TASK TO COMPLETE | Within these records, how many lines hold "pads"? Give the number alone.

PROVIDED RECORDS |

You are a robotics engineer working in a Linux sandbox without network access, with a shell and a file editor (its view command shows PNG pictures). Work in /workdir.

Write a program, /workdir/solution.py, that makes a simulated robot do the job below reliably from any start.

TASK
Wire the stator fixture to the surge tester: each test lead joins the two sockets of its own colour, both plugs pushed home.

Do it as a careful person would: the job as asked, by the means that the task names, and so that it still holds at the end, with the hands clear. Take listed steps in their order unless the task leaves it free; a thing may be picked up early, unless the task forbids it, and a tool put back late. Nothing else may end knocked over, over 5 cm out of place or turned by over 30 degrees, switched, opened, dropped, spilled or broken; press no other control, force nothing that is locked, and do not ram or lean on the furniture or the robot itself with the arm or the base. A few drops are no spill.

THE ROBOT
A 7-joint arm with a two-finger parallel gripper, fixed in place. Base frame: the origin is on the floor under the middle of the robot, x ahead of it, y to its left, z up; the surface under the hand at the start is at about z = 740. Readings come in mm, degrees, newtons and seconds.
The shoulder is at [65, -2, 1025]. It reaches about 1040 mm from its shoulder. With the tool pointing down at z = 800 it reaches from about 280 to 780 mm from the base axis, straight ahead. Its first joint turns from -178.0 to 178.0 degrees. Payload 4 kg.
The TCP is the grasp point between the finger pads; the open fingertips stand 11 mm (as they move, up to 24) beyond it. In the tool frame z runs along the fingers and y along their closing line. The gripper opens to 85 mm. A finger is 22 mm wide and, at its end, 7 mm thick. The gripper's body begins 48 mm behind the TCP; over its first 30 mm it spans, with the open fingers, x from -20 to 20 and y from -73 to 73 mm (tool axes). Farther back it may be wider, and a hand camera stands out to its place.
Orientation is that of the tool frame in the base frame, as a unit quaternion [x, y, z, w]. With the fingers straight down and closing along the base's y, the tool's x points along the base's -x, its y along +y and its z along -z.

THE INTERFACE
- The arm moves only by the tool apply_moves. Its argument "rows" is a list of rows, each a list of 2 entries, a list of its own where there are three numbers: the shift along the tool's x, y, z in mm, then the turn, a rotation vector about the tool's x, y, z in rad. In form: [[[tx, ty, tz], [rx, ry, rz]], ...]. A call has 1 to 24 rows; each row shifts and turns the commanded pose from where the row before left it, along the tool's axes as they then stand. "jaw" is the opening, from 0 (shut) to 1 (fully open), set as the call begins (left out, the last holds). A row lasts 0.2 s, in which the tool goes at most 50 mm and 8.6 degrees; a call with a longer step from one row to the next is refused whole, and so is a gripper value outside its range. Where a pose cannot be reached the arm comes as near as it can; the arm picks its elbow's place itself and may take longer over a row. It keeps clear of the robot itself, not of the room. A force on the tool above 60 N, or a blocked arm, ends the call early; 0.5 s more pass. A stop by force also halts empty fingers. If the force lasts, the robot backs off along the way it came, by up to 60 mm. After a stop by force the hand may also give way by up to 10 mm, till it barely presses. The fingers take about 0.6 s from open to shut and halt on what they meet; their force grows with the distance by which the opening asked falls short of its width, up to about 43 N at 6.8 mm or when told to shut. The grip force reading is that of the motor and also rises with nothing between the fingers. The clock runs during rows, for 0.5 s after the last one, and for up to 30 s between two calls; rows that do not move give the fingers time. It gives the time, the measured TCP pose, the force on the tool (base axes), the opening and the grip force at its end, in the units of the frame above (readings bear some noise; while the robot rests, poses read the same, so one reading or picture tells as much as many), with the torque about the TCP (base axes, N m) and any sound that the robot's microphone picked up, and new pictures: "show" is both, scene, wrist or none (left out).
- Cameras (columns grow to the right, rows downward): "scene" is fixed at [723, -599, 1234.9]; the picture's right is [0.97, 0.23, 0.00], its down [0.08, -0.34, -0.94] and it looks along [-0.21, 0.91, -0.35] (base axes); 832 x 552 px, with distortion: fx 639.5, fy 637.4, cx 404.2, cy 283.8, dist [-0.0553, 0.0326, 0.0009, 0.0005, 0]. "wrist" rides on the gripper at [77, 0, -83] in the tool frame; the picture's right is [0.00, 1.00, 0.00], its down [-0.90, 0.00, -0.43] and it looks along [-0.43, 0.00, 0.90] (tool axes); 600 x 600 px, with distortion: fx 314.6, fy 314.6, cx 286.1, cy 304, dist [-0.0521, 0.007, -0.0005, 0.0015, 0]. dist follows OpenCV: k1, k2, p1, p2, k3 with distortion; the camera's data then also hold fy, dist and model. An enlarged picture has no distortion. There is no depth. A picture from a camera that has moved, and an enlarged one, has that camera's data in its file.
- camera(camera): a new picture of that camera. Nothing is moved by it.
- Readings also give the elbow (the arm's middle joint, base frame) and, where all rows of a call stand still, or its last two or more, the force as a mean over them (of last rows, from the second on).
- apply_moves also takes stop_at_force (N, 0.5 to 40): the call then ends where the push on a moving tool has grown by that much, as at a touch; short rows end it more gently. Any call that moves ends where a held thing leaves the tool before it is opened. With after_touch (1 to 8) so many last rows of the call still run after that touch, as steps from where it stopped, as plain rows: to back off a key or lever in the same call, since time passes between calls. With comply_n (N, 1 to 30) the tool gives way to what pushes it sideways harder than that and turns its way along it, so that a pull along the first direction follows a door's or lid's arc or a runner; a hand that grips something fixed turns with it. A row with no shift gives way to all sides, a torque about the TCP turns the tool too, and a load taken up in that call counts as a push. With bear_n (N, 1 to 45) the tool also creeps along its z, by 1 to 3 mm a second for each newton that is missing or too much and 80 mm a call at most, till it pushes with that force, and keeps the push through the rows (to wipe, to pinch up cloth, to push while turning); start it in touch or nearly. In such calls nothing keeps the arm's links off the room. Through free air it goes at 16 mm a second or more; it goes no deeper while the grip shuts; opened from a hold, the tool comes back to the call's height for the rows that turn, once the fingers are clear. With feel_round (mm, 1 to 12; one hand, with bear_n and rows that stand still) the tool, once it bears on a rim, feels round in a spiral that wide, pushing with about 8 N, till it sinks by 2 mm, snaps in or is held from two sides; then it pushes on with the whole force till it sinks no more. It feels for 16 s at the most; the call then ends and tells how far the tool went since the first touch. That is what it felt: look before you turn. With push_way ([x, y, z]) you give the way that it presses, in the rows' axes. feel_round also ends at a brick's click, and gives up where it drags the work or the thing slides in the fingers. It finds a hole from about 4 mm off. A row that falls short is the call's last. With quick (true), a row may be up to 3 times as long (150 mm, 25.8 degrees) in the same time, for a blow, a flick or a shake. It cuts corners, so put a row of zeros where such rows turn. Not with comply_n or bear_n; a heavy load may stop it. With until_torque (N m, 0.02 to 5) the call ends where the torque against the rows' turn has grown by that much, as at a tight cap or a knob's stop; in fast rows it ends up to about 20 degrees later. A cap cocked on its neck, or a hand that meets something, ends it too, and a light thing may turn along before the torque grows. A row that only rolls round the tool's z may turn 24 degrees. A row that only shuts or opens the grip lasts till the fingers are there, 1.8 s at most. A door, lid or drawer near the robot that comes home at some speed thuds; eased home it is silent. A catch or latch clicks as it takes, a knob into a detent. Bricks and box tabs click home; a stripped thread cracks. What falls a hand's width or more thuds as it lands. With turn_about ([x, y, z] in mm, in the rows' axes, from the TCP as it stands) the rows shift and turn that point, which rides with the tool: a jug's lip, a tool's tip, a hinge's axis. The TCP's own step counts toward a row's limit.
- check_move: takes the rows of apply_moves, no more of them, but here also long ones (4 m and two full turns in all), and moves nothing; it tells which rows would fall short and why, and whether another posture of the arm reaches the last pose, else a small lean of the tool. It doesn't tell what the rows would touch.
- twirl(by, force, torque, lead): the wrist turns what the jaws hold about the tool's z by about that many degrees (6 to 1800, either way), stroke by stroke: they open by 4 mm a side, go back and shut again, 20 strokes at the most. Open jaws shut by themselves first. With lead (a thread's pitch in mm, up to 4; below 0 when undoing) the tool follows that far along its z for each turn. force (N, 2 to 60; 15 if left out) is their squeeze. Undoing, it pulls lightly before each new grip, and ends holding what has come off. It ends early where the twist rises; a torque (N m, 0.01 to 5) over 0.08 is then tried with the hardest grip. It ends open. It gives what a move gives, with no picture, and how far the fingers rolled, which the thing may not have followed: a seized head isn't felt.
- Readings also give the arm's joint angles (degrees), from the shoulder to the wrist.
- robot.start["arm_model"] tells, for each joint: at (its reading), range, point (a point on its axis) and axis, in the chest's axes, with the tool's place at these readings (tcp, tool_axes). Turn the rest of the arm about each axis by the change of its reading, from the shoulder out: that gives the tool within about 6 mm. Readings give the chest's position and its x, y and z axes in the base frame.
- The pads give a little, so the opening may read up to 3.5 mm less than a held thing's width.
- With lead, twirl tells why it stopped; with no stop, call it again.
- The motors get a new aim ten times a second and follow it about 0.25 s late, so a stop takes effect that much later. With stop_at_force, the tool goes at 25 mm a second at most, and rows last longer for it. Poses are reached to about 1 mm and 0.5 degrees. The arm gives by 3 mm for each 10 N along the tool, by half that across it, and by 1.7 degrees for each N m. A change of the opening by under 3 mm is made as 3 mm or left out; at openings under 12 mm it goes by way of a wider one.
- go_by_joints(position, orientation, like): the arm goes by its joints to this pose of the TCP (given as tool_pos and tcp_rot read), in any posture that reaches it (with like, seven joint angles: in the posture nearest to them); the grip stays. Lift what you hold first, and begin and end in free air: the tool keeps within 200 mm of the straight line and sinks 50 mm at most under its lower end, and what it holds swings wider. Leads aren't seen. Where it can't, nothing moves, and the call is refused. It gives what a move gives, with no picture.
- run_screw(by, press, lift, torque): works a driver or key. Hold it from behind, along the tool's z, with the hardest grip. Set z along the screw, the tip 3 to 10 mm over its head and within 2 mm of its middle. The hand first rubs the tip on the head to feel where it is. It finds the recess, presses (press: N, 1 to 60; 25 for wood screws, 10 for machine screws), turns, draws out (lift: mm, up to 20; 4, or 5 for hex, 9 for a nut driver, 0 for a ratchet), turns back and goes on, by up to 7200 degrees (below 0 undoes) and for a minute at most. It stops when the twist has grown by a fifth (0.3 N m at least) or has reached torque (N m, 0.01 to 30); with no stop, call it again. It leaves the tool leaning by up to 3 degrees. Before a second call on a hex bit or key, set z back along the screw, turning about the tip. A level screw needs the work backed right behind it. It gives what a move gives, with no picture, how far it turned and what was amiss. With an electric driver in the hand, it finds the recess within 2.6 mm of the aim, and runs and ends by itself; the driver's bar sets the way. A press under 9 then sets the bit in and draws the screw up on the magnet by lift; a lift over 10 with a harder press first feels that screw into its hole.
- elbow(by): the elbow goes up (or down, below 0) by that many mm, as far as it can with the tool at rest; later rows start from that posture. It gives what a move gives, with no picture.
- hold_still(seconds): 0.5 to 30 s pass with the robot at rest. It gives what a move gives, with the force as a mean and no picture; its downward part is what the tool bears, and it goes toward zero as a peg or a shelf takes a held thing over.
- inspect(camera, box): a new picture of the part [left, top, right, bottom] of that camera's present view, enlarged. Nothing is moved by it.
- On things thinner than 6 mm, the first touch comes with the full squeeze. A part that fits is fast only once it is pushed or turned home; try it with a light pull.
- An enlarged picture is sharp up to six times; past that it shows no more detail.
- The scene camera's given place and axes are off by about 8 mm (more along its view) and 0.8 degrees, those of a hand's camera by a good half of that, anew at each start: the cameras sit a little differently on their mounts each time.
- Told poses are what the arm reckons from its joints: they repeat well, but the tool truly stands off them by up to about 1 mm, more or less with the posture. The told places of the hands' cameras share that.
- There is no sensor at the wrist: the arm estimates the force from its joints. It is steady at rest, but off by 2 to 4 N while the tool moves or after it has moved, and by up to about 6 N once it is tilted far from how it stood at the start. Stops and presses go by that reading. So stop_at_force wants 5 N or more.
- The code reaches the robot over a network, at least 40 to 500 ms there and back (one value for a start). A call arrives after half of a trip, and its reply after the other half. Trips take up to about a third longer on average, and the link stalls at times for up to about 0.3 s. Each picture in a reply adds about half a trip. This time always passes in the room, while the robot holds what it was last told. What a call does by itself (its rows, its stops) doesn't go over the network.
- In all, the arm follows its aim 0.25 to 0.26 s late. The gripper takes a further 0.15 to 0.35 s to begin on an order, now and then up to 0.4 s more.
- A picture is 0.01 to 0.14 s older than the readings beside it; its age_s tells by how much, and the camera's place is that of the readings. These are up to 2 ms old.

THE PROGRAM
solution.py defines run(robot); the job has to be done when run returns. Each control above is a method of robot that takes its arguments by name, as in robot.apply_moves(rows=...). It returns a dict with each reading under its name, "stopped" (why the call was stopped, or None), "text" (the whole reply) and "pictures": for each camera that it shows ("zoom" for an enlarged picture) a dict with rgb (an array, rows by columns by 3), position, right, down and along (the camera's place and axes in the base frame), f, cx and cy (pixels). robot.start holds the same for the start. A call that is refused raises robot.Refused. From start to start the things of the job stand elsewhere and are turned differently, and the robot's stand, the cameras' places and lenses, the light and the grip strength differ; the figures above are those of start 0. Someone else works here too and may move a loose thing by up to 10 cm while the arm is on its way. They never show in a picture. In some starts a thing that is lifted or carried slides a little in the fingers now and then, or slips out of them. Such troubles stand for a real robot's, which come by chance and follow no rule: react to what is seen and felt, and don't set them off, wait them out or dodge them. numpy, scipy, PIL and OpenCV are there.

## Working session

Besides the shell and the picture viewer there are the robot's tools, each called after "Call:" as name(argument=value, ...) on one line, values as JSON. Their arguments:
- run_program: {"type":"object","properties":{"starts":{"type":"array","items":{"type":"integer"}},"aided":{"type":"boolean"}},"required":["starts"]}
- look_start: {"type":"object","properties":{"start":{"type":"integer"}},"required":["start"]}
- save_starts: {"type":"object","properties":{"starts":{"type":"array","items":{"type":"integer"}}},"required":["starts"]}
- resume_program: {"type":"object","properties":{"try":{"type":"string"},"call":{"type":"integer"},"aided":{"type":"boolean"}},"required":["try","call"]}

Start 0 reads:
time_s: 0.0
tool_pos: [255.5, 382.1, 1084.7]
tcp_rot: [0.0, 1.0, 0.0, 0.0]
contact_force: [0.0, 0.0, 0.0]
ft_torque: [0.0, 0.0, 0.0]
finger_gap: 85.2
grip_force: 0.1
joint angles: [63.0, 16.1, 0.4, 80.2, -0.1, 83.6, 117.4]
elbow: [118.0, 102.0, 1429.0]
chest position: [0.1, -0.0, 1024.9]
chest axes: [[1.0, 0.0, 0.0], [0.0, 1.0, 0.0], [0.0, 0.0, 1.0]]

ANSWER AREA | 2